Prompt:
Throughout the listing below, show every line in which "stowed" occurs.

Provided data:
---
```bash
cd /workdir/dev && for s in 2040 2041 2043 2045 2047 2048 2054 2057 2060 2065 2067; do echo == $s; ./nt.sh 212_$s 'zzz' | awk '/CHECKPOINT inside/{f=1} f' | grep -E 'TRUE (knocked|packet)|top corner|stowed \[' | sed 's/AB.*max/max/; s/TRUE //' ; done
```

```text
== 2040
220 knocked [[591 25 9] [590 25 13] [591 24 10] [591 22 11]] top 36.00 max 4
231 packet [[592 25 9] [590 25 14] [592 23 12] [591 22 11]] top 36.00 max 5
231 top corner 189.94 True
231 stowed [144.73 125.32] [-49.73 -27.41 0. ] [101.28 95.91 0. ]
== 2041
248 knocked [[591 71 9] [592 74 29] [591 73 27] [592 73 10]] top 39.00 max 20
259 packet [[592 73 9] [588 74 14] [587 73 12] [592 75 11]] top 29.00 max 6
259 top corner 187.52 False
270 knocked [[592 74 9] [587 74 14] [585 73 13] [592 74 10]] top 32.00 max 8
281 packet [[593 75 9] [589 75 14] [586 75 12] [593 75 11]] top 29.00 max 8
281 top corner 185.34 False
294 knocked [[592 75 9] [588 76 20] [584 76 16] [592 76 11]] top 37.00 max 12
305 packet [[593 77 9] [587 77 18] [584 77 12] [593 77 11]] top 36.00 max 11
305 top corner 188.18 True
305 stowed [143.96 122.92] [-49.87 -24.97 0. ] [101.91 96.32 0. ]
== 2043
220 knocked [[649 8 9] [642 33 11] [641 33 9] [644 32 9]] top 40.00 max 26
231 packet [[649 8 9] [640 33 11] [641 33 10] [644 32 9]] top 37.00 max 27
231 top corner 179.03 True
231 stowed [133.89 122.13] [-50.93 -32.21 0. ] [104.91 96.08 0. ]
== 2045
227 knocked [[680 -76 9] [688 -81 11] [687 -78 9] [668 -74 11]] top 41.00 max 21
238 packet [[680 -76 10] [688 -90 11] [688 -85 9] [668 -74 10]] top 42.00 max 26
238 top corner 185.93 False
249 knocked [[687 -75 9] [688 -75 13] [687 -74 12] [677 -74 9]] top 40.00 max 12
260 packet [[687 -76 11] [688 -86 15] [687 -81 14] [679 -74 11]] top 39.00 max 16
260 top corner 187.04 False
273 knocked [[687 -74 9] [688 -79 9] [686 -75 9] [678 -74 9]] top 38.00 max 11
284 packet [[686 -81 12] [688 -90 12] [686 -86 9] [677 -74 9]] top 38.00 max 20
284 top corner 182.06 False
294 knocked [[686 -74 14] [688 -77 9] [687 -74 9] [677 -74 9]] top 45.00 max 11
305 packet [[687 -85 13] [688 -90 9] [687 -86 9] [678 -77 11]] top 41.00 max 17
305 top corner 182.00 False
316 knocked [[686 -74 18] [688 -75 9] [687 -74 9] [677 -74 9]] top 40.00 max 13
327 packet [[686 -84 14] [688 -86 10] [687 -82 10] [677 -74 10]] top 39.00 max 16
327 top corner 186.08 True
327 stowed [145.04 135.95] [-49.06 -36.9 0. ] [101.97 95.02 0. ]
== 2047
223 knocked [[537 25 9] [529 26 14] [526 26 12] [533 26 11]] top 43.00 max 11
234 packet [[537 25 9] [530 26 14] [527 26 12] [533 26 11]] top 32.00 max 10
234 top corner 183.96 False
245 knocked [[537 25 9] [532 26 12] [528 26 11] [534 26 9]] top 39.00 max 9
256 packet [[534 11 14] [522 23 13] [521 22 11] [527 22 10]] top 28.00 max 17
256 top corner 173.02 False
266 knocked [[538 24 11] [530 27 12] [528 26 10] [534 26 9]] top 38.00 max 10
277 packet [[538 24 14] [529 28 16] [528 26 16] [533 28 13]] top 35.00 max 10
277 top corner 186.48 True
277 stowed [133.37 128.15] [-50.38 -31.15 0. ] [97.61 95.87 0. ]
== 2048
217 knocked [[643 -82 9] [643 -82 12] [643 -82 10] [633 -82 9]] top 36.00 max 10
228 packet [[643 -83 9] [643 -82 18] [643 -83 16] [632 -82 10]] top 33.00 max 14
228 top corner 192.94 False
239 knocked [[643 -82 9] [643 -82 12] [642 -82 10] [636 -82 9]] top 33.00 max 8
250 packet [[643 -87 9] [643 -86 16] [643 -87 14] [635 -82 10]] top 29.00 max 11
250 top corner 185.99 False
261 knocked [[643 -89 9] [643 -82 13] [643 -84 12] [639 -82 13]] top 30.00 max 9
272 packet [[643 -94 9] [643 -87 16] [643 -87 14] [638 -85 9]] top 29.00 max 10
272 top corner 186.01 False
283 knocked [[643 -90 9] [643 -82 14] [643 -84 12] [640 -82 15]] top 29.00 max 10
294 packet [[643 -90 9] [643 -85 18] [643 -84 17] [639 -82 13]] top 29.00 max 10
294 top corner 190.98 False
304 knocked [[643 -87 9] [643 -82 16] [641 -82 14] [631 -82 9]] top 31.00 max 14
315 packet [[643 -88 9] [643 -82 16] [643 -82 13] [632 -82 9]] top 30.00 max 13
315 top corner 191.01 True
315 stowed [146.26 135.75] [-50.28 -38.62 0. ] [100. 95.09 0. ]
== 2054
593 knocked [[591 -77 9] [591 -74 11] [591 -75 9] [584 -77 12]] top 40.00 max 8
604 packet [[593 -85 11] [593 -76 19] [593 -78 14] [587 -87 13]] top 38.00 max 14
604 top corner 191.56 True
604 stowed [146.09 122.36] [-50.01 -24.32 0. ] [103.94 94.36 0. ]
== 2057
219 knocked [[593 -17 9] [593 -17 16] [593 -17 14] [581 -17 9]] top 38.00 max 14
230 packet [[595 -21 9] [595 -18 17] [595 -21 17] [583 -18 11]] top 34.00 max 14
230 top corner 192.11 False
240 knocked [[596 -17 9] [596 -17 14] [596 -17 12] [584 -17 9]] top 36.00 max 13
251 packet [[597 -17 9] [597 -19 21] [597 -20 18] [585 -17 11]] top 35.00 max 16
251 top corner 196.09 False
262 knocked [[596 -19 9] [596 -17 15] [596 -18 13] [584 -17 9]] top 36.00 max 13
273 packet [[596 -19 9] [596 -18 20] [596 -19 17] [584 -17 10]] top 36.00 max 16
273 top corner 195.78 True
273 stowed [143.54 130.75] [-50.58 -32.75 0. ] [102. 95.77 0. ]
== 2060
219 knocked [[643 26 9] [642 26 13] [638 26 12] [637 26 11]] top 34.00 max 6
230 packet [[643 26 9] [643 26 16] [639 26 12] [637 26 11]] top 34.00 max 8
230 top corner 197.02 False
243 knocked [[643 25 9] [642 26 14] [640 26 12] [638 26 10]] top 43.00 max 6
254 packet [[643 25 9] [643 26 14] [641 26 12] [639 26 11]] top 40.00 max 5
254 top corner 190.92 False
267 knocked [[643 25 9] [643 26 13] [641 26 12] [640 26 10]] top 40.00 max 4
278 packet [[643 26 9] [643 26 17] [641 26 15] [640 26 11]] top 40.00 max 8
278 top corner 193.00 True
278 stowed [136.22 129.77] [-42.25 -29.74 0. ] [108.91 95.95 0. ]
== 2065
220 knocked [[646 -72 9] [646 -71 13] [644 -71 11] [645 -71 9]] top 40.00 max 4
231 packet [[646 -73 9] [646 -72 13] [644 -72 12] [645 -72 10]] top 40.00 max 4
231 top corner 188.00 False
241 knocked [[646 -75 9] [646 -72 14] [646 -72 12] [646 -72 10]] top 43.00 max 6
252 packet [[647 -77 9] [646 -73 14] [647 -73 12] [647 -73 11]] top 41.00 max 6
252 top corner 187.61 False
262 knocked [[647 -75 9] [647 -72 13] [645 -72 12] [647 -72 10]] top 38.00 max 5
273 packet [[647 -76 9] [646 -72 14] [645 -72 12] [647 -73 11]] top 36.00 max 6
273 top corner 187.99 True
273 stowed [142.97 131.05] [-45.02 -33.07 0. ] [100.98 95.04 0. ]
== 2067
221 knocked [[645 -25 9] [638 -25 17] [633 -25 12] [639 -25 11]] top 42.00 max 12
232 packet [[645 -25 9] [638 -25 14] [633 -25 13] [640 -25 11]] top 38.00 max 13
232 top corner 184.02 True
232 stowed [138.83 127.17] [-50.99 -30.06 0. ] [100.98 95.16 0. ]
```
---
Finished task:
cd /workdir/dev && for s in 2040 2041 2043 2045 2047 2048 2054 2057 2060 2065 2067; do echo == $s; ./nt.sh 212_$s 'zzz' | awk '/CHECKPOINT inside/{f=1} f' | grep -E 'TRUE (knocked|packet)|top corner|stowed \[' | sed 's/AB.*max/max/; s/TRUE //' ; done
231 stowed [144.73 125.32] [-49.73 -27.41 0. ] [101.28 95.91 0. ]
305 stowed [143.96 122.92] [-49.87 -24.97 0. ] [101.91 96.32 0. ]
231 stowed [133.89 122.13] [-50.93 -32.21 0. ] [104.91 96.08 0. ]
327 stowed [145.04 135.95] [-49.06 -36.9 0. ] [101.97 95.02 0. ]
277 stowed [133.37 128.15] [-50.38 -31.15 0. ] [97.61 95.87 0. ]
315 stowed [146.26 135.75] [-50.28 -38.62 0. ] [100. 95.09 0. ]
604 stowed [146.09 122.36] [-50.01 -24.32 0. ] [103.94 94.36 0. ]
273 stowed [143.54 130.75] [-50.58 -32.75 0. ] [102. 95.77 0. ]
278 stowed [136.22 129.77] [-42.25 -29.74 0. ] [108.91 95.95 0. ]
273 stowed [142.97 131.05] [-45.02 -33.07 0. ] [100.98 95.04 0. ]
232 stowed [138.83 127.17] [-50.99 -30.06 0. ] [100.98 95.16 0. ]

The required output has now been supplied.